Avec une feinte naïveté, contrefaisant leur voix, les trois petits présidents demandent : "Sont-ils donc devenus si puissants ces présidents d’université depuis la Loi relative aux Libertés et Responsabilités des Universités (LRU)? Le président est pourtant un enseignant-chercheur, chercheur ou assimilé, élu par les membres élus du conseil d’administration (eux-mêmes élus par l’ensemble de la communauté universitaire)." Précisément. Le président est bien un enseignant chercheur qui a laissé de côté sa "toge d'universitaire" (http://www.lemonde.fr/web/imprimer_element/0,40-0@2-3232,50-1), et a abandonné la recherche et l'enseignement. Parfois même, il n'a été que chercheur, n'a jamais vu de près un étudiant, ni connu la difficulté, pourtant enthousiasmante, de partager son temps entre les cours et la recherche. S'il est de plus exclusivement préoccupé par des classements internationaux fondés sur la recherche, il y a là de quoi inquiéter, à juste titre, les composantes de formation, et tous les enseignants chercheurs qui ne veulent pas que leur recherche serve exclusivement à enrichir leur université, mise en compétition avec les autres, et qui ne veulent pas que leur enseignement soit considéré comme simple variable d'ajustement.

Les présidents continuent : "le projet de texte actuel, loin de renforcer le pouvoir du président et du conseil d’administration, l’encadre en fixant [...] l’impossibilité d’attribuer un service supérieur au service statutaire si « les activités d’un enseignant-chercheur sont favorablement évalués par le CNU » (donc par les pairs) et « la possibilité pour un enseignant-chercheur de demander un nouvel examen » du service proposé auprès du conseil des études et de la vie universitaire (CEVU) et du conseil scientifique (CS). Où est donc le pouvoir exorbitant du président de l’université, avec tant de garanties et de recours ?" Il est vrai que les garanties sont impressionnantes. Rien n'oblige le président à suivre l'avis du CNU. Rien. Certainement pas une "évaluation favorable", dont personne ne connaît les critères. Pas même la "charte de bonne conduite" qu'ils vont sans doute proposer (http://www.google.com/hostednews/afp/article/ALeqM5guV3qBrxDl). Certaines composantes savent déjà très bien ce que c'est qu'une charte de bonne conduite. Les IUT, dont le fonctionnement est plus que jamais menacé, sont prétendument protégés par un tel texte, au statut incertain (http://www.sudouest.com/pays-basque/actualite/article/491635/mi). Ils ont déjà pu voir les présidents prendre soin, dans leur impuissance, de fouler aux pieds cette charte si protectrice. Il y a des enseignants chercheurs dans les IUT : ils ne se laisseront pas rassurer par une charte. On ne fait pas deux fois le coup de la grand mère au petit chaperon rouge. Heureusement : grâce au réexamen par les différents conseils, CEVU, CS, dont on sait bien que la LRU et les statuts de chaque université garantissent l'absolue indépendance vis à vis du pouvoir présidentiel, il est vrai que l'on se sent soudain rassuré.

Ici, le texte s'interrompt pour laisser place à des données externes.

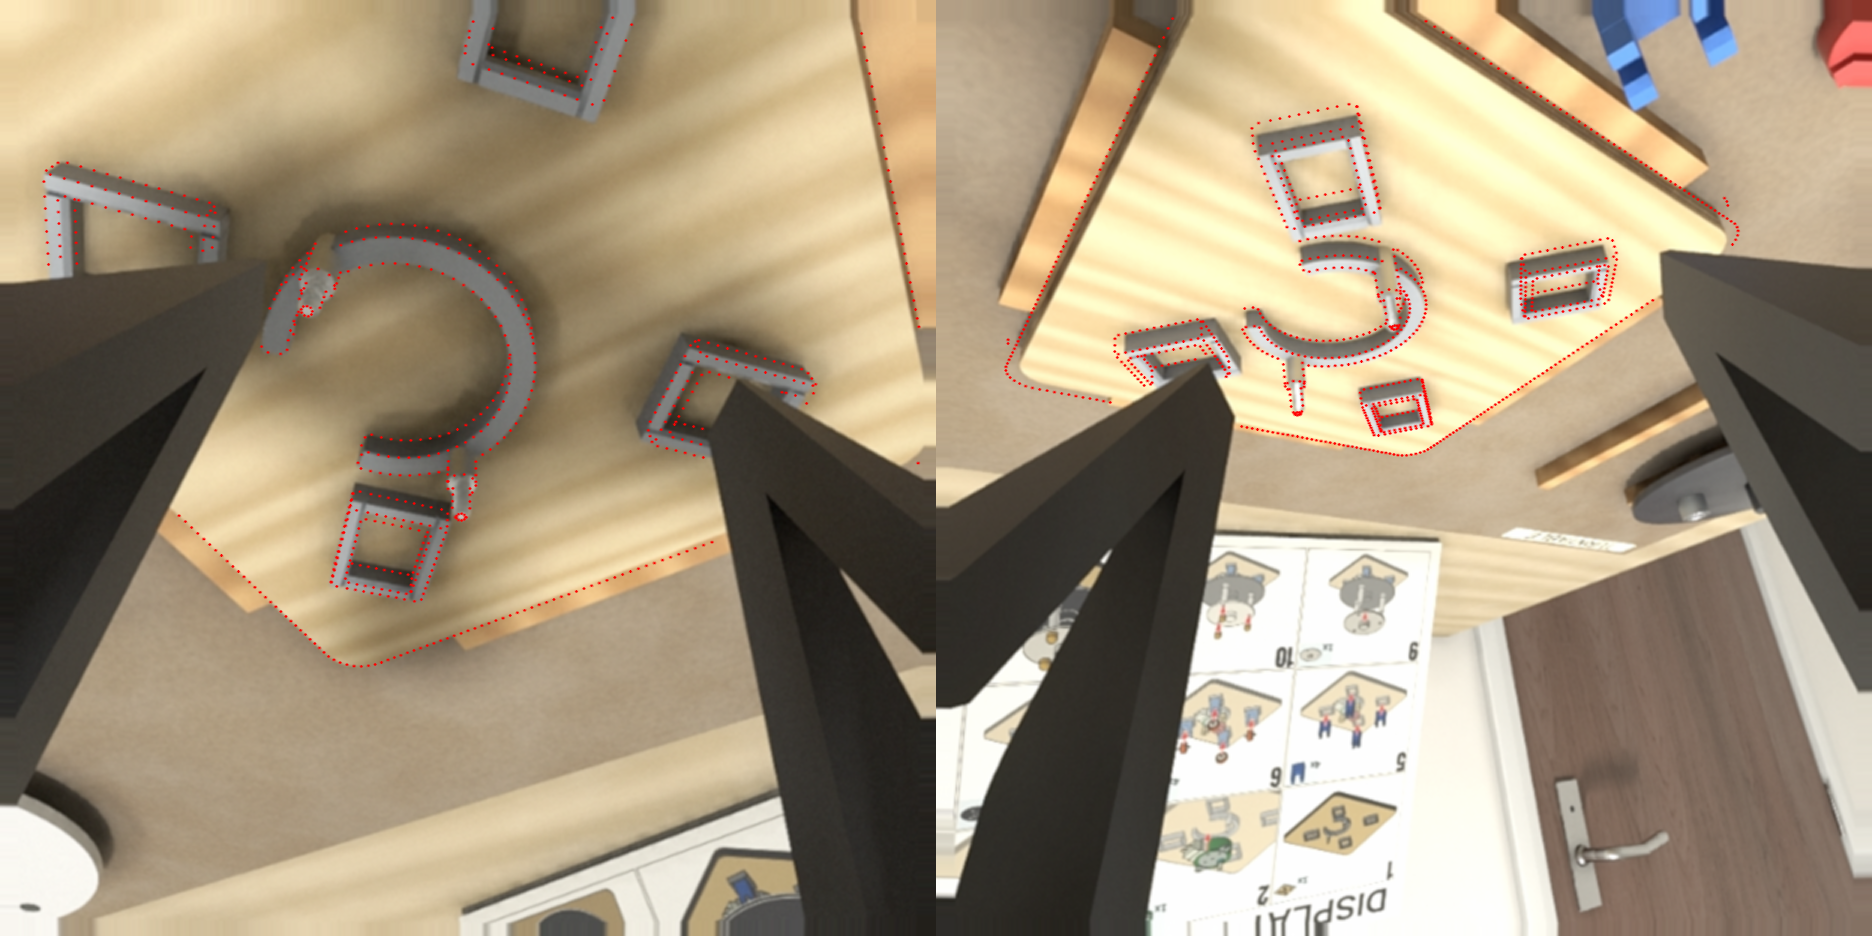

Ce n'est pas terminé : "Les présidents d’université ont constaté que plusieurs des mesures contenues dans le projet de modification du décret de 84 entraîneront des charges supplémentaires pour les établissements, notamment l’équivalence entre les travaux pratiques et les travaux dirigés. Ces charges nouvelles, associées aux actuelles suppressions et aux redéploiements d’emplois constituent un contexte problématique pour la mise en œuvre de la modulation des services, contexte qui incite à la prudence, car cette dernière ne doit pas être appliquée dans une perspective de gestion comptable." Quelle clairvoyance : là, enfin, on peut parler d'impuissance. Quel sera en effet le seul moyen, pour les présidents d'université, de gérer la pénurie devant laquelle le Ministère de l'Enseignement supérieur est en train de les placer ? Rendus impuissants par le manque de moyens, ils n'auront d'autre levier que l'augmentation des frais d'inscription pour les étudiants (http://www.challenges.fr/politique_economique/20090203.CHA0660/u), et pour les enseignants chercheurs, l'augmentation du nombre d'heures d'enseignement. La prudence ici évoquée laissera place à l'urgence, à l'absolue nécessité. Le paragraphe, notons-le, est un peu moins rassurant que les autres. Les maux de gorge du grand méchant loup l'empêchent de garder longtemps sa voix de fausset.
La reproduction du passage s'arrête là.